David rolled Otis’s corpse over with a grunt, and after some squishy-sounding searching he tapped Diana’s shoulder. She stood and examined the small, bloody device David held in his palm. “What is that? Some kind of microchip?”
“Not exactly,” David replied. “See this part on the back? That’s a transmitter, but it’s been modified to receive a bigger electrical signal than your typical tracking device. Someone killed Otis, and you were right—they did it because he talked to us.”
~***~
If there were something Scarlett Vaughn despised more than strapless tops and Junior Mints, it was shopping malls. And in her opinion, the Burlington Mall was one of the wor
st. There was nothing wrong with it—in fact it was full of bustling stores and extremely clean—but it was also kitty-corner to I-95 and Lahey Hospital, making it primo real estate for lost tourists and a breeding ground for all kinds of crazy germs. Between that and the design of the parking lots, driving by the place was enough to set Scarlett’s teeth on edge; being in it was a completely different animal.
Yet she sat in the too-white bridal section at Nordstrom on an overstuffed bench upholstered to look like a shaggy dog. She held her phone in one hand and a flute of champagne in the other, the latter which she hadn’t touched since she was technically on the clock with Melissa seated two chairs away. They were waiting for Caitlin to emerge in her newly-tailored wedding gown before Scarlett and Frogger—expert hacker, certified genius and a good friend of Wolfe’s—tried on their bridesmaids’ dresses.
Across from Scarlett sat Angela Wolfe and Maureen Sullivan, best friends for twenty-something years and the mothers of Scarlett’s partner and the bride-to-be. They were both in their fifties and at the low end of five feet tall, but that was where the similarities ended. Where Maureen was heavy Angela was light, and Angela’s flaming-red hair hung straight as a pin to her shoulders, while Maureen kept her dark curly hair—which all four of her children had inherited—in a stylish bob. Angela liked to wear ripped jeans and t-shirts, while Maureen was usually sporting some kind of New England Patriots merchandise and a colorful bag designed by Vera Bradley.

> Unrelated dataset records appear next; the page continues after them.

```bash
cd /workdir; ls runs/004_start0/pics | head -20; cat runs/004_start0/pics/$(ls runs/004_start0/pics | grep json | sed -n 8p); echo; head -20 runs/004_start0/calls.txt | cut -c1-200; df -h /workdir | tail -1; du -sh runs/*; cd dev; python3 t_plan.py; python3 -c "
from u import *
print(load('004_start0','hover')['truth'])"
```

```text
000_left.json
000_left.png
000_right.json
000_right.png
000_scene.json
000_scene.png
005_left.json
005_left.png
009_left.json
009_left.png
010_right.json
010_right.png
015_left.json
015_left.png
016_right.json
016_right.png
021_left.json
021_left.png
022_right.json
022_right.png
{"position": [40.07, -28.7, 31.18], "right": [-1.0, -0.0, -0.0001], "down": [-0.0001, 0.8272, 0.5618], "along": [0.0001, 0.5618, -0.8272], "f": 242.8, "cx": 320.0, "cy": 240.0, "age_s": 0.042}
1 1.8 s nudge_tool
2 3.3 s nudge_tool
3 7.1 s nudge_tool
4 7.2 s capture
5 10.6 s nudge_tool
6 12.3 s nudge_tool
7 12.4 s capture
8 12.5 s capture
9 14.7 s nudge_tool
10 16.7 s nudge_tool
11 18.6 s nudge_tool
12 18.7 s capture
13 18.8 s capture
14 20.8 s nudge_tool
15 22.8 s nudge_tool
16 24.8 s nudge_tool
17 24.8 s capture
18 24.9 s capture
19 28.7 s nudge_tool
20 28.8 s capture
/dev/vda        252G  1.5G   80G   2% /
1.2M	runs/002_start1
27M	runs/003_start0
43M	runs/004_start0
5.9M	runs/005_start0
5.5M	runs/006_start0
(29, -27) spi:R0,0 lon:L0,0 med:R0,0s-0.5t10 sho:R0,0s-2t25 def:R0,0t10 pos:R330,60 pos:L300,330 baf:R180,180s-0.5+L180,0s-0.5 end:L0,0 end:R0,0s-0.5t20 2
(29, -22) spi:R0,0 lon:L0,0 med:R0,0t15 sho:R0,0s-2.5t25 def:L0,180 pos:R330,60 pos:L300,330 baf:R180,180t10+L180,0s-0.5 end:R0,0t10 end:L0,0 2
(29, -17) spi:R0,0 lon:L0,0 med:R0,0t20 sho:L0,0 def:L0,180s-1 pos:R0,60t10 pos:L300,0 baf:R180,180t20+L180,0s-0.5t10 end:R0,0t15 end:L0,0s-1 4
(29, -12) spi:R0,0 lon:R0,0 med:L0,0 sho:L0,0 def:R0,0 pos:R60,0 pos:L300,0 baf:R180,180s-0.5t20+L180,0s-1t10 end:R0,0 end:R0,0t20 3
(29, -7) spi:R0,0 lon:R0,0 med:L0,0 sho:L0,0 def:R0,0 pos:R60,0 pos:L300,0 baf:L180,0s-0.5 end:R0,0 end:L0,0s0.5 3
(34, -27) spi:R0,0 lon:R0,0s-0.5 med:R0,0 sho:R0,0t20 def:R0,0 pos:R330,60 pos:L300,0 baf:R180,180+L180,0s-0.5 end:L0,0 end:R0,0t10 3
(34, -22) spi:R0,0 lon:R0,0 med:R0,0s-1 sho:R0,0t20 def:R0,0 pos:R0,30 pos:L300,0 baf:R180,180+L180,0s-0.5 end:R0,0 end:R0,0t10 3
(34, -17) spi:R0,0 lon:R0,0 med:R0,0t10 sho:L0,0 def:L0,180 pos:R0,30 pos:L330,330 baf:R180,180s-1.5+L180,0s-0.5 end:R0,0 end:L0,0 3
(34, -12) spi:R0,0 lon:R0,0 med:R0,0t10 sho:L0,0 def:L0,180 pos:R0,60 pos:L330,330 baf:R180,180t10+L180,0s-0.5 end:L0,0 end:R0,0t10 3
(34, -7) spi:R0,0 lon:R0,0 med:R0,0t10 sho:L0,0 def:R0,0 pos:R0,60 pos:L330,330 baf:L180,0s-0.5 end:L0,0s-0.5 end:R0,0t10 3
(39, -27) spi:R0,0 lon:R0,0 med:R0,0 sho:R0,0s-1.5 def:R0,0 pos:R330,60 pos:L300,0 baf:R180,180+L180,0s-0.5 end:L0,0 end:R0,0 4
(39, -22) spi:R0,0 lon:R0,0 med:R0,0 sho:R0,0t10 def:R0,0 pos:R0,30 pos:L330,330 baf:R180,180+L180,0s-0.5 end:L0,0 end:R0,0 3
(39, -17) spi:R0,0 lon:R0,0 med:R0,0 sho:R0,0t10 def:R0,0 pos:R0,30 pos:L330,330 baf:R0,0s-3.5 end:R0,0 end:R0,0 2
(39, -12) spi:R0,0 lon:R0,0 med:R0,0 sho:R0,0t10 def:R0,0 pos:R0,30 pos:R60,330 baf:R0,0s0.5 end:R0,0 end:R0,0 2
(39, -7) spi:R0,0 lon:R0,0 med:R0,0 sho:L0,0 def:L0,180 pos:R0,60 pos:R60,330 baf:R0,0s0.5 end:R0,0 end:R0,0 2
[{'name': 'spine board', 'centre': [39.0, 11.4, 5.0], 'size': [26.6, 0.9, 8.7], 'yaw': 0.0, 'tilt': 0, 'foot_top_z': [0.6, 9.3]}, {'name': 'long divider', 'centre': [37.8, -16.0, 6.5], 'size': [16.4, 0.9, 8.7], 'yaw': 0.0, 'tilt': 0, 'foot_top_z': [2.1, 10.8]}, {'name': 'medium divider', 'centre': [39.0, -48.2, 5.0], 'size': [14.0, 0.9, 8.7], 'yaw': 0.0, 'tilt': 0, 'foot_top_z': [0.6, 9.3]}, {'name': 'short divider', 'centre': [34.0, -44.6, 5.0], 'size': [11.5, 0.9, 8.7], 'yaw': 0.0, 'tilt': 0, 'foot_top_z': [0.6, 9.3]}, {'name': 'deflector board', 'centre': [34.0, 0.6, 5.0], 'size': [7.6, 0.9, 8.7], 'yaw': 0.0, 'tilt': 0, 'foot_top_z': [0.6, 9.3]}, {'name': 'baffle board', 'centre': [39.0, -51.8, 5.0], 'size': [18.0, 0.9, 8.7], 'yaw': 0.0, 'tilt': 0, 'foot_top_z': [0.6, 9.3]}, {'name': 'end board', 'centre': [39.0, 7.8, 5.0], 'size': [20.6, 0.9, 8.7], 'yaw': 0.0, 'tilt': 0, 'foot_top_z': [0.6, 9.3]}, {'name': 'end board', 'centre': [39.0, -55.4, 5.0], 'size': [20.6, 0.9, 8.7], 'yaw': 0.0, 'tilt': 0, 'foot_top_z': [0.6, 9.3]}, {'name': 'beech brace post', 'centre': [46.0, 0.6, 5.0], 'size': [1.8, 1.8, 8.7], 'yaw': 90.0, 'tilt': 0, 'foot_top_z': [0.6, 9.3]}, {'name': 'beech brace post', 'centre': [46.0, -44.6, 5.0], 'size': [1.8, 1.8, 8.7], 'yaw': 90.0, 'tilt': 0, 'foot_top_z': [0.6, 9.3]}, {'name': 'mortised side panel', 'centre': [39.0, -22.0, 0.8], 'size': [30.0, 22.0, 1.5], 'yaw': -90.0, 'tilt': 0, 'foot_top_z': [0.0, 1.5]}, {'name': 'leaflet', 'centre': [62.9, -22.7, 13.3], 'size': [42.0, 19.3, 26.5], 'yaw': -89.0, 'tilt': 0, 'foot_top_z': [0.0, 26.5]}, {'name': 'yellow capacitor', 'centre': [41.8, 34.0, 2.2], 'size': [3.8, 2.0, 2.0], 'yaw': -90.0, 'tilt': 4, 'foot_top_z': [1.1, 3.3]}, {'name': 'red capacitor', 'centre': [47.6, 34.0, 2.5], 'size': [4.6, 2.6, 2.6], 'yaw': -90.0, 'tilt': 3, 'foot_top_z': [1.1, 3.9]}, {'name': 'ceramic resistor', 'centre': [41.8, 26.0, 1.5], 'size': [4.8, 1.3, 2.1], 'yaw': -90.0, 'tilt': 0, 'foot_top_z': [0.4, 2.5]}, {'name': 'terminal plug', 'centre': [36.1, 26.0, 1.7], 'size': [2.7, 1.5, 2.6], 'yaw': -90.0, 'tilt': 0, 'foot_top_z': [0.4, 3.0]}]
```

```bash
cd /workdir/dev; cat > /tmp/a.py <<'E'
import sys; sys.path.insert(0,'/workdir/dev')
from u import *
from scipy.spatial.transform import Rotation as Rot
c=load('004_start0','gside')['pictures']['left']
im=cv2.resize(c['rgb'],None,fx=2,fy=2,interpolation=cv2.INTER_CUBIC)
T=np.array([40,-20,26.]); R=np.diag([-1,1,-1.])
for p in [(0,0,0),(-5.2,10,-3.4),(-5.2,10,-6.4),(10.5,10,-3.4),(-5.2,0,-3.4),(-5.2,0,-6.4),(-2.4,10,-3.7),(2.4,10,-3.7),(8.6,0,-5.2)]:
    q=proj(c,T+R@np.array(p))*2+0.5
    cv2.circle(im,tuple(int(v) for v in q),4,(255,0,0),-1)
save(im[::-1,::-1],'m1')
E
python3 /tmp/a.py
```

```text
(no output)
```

Scarlett opened her conversation thread with Wolfe (he was currently in her contacts as “Big Tuna” for no particular reason) and shot him a text: Pretty sure your mom and Mrs. S are taking bets on how long we’ll be here.
Wolfe’s response came almost instantly: Can’t see how waiting for Caitlin to try on her dress for the 8th time could be worse than following Christopher around while he knocks on doors.